Ce passage si caractéristique du rapport de Valazé se trouve omis au Moniteur, on ne peut deviner pour quelle raison. Nous l'avons retrouvé dans le Journal des Débats et décrets, n° 49, page 110, et dans le Procès de Louis XVI, tome Ier, page 1.
[3] Le rapport de Valazé se trouve au Moniteur, n° 312. Les pièces annexées à ce rapport n'occupent pas moins de 125 pages dans le sixième volume du procès de Louis XVI.
[4] Il est bien difficile, après un siècle, de retrouver les preuves de l'existence ou de la non-existence d'un pacte secret. Le cadre de cet ouvrage ne nous permet pas de discuter à fond ce grand problème historique : nous nous bornerons à constater seulement l'invraisemblance de ces accusations d'accaparement qui impliquaient la complicité de tous les ministres de l'ancien régime. et à donner, à la fin de ce volume, quelques lettres émanant du dénonciateur du pacte de famine, le fameux Le Prévost de Beaumont. Il paraîtrait résulter du texte même de ces lettres, que ce personnage, devenu légendaire, n'inspirait que fort peu de confiance et fort peu d'intérêt aux Assemblées constituante et législative ; elles auraient dû cependant se montrer très-empressées de le dédommager des souffrances qu'il prétendait avoir subies pour prix de sa dénonciation patriotique, si elles avaient cru à sa véracité.
[5] Une grande partie de ces dénonciations sont signées Gautier et Niquille, qui déclarent les avoir faites civiquement et volontairement. Mais on retrouve ces deux personnages, en qualité d'agents du Comité de surveillance de la Commune de Paris, enlevant les chevaux et l'argenterie du château d'Ancy-le-Franc, et excitant par leurs déprédations de graves désordres dans le département de l'Yonne. (Voir le Moniteur du 8 novembre 1792, n° 313.) Ainsi les braves citoyens qui faisaient des dénonciations si patriotiques n'étaient, comme les juges de Maillard à l'Abbaye, que des mouchards et des voleurs.
[6] La discussion avait été très-vive et très-longue dans le sein du Comité de législation.
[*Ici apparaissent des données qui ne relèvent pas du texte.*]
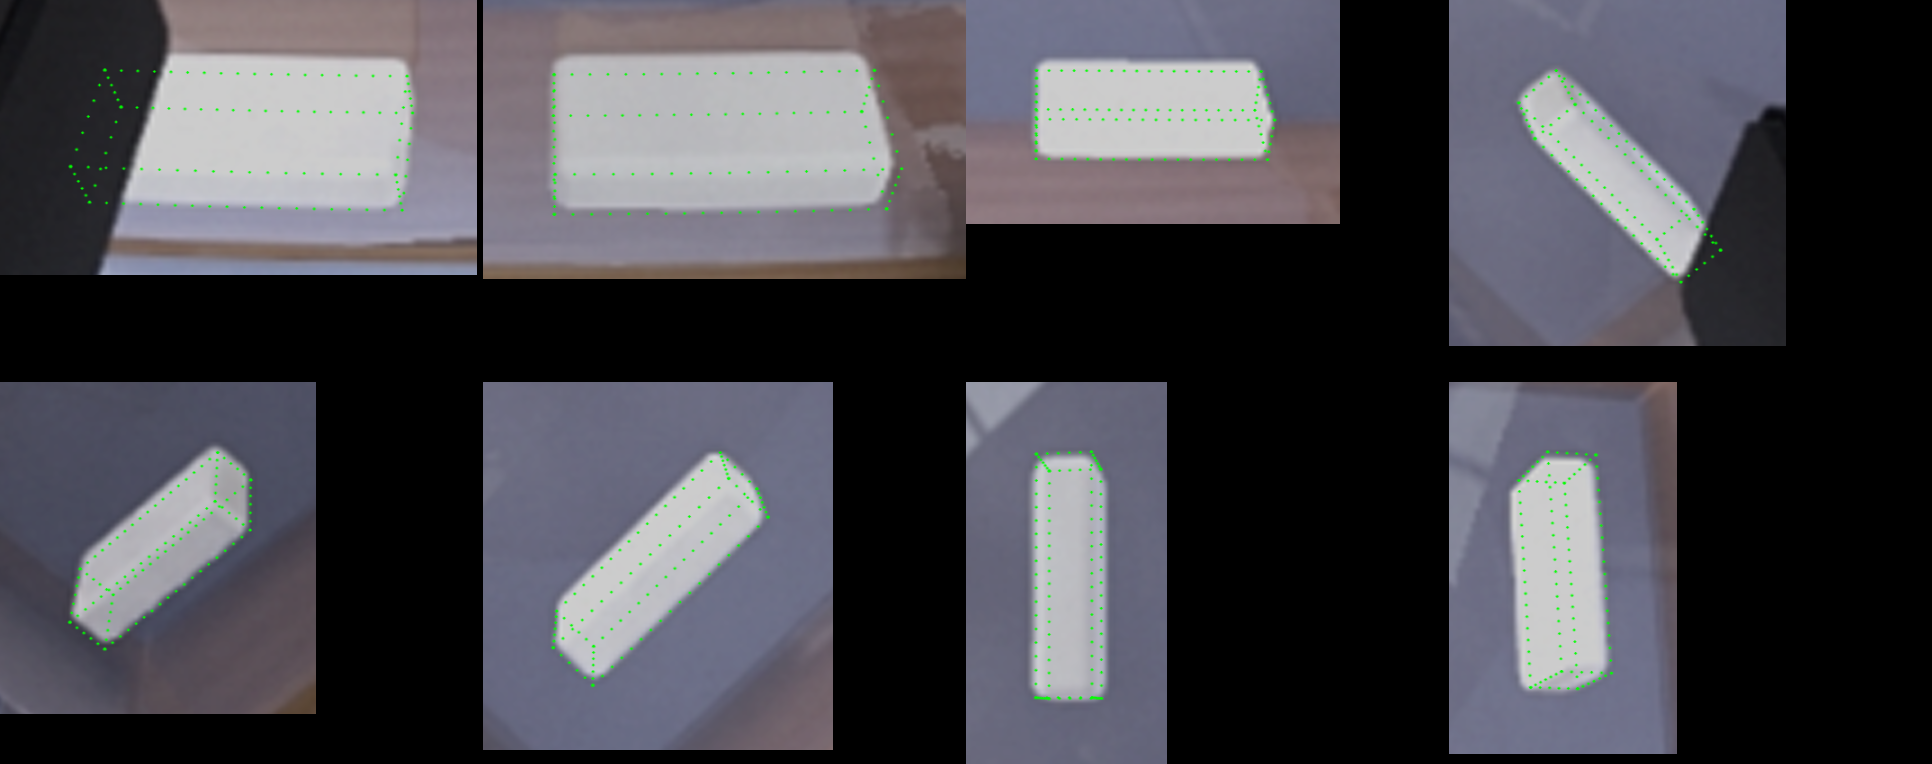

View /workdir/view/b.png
Le 4er novembre, Cambacérès annonçait à la Convention que le Comité discutait depuis sept jours sans pouvoir s'entendre.
[7] Montesquieu, Esprit des lois, livre XII, chap. XIX. Par une contradiction des plus singulières, et qui est un exemple frappant de toutes celles dont fourmillait le rapport du Comité de législation, Mailhe, un instant auparavant, avait reproché au célèbre publiciste du XVIIIe siècle d'avoir prostitué sa plume à l'apologie de la monarchie et de la noblesse. Il avait rappelé avec dédain ces paroles prophétiques dans lesquelles Montesquieu, racontant les péripéties de la Révolution de 1648, semblait prédire ce qui devait se passer dans son propre pays :
Ce fut un assez beau spectacle que de voir les efforts impuissants des Anglais pour établir parmi eux la république, de voir le peuple étonné, cherchant la démocratie et ne la trouvant nulle part, de le voir enfin, après bien des mouvements, des chocs et des secousses, forcé de se reposer dans le gouvernement même qu'il avait proscrit.
Mailhe déclarait, au nom de la République française, que si la Convention avait le courage de juger elle-même Louis XVI, la Révolution n'aurait pas un pareil dénouement : les événements se sont chargés de donner un démenti solennel aux prédictions du rapporteur du Comité de législation.
[8] Robert, dans la séance du 28 février 1793, demanda à l'Assemblée un congé pour se rendre à Liège, sa patrie.
[9] Voir les Mémoires de Mme Roland, et la notice qu'elle a laissée sur ce triste personnage.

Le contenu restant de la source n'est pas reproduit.